Каждый писатель думает и работает по-своему. Совпадения и расхождения в опыте и его осмыслении здесь неминуемы, но это может представлять некий интерес для читателя, который стремится проникнуть в писательскую лабораторию…

Поэзия – оружие. Даже те поэты, которые отрицали это, не могли не видеть, что в их устах безоружное слово становилось орудием борьбы против бессловесного оружия.

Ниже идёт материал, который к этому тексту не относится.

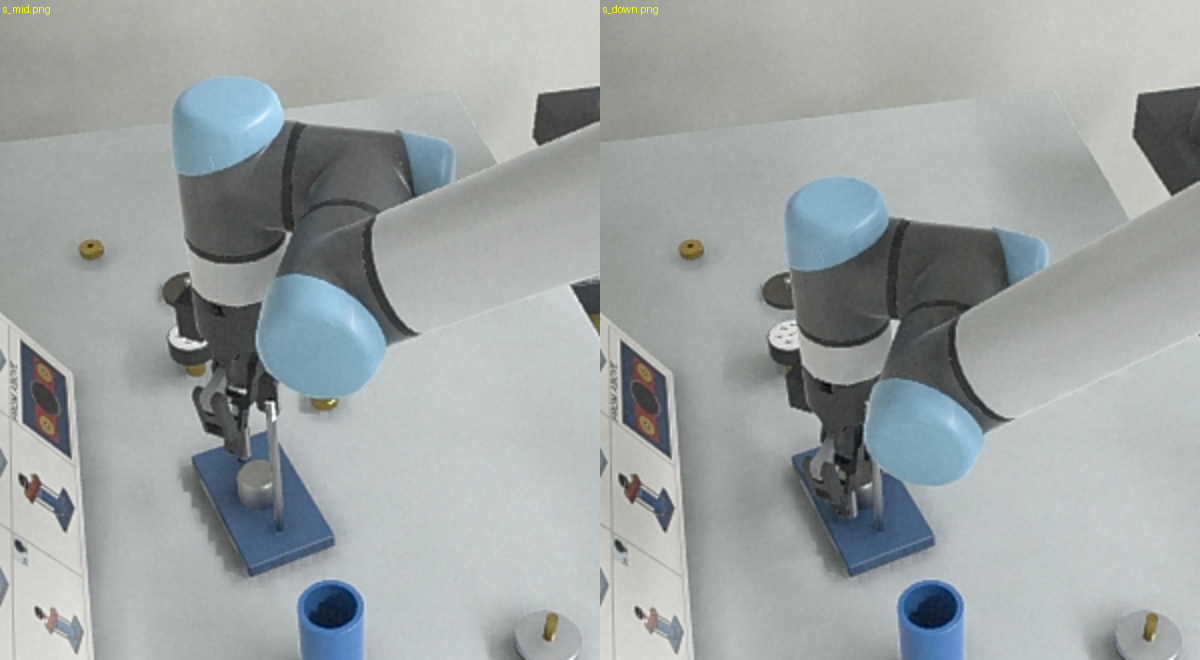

Кажется, простая истина: чем дальше ты продвигаешься вперед, тем больше должен отдаляться от того, что оставляешь позади, как в пространстве, так и во времени, идя из прошлого в будущее.

Поминутно оборачиваясь и падая на колени перед прошлым, далеко не уйдешь.

Традиция заключается не в том, чтобы обожествлять прошлое со всеми его предрассудками. Надо брать с собой в дорогу самое главное, выбрасывать отжившее, балласт, хлам, исторический мусор. Надо перенести в подстрочный петит примечаний то, что прежде заполняло страницы учебников как высочайшее достижение времени. Надо быть хозяином, а не рабом своего прошлого и относиться к нему так, «как, по свидетельству Белинского, относился к иконам русский мужик: годится – богу молиться, а не годится – горшки накрывать.

Поэт обязан уметь говорить «нет» с решительностью, которая соответствовала бы его готовности говорить «да».

Быть оптимистом – не значит думать, что человеческий мир – это божий рай. Быть оптимистом – это знать все недостатки человеческого существования и верить, что жизнь можно и нужно совершенствовать и изменять к лучшему, вопреки тем, кто думает, что хорошо и так, как оно есть на земле.

Что такое наш «самый лучший в мире читатель»?

Студент-филолог, ученый-атомщик, разнорабочий, доярка в колхозе, курьер в учреждении, пожарник, кондуктор трамвая, продавщица бакалейного магазина, тракторист, врач, ученик девятого класса, сержант милиции – все это читатели, и каждый не похож на другого, и не всегда студент лучший читатель, чем тракторист.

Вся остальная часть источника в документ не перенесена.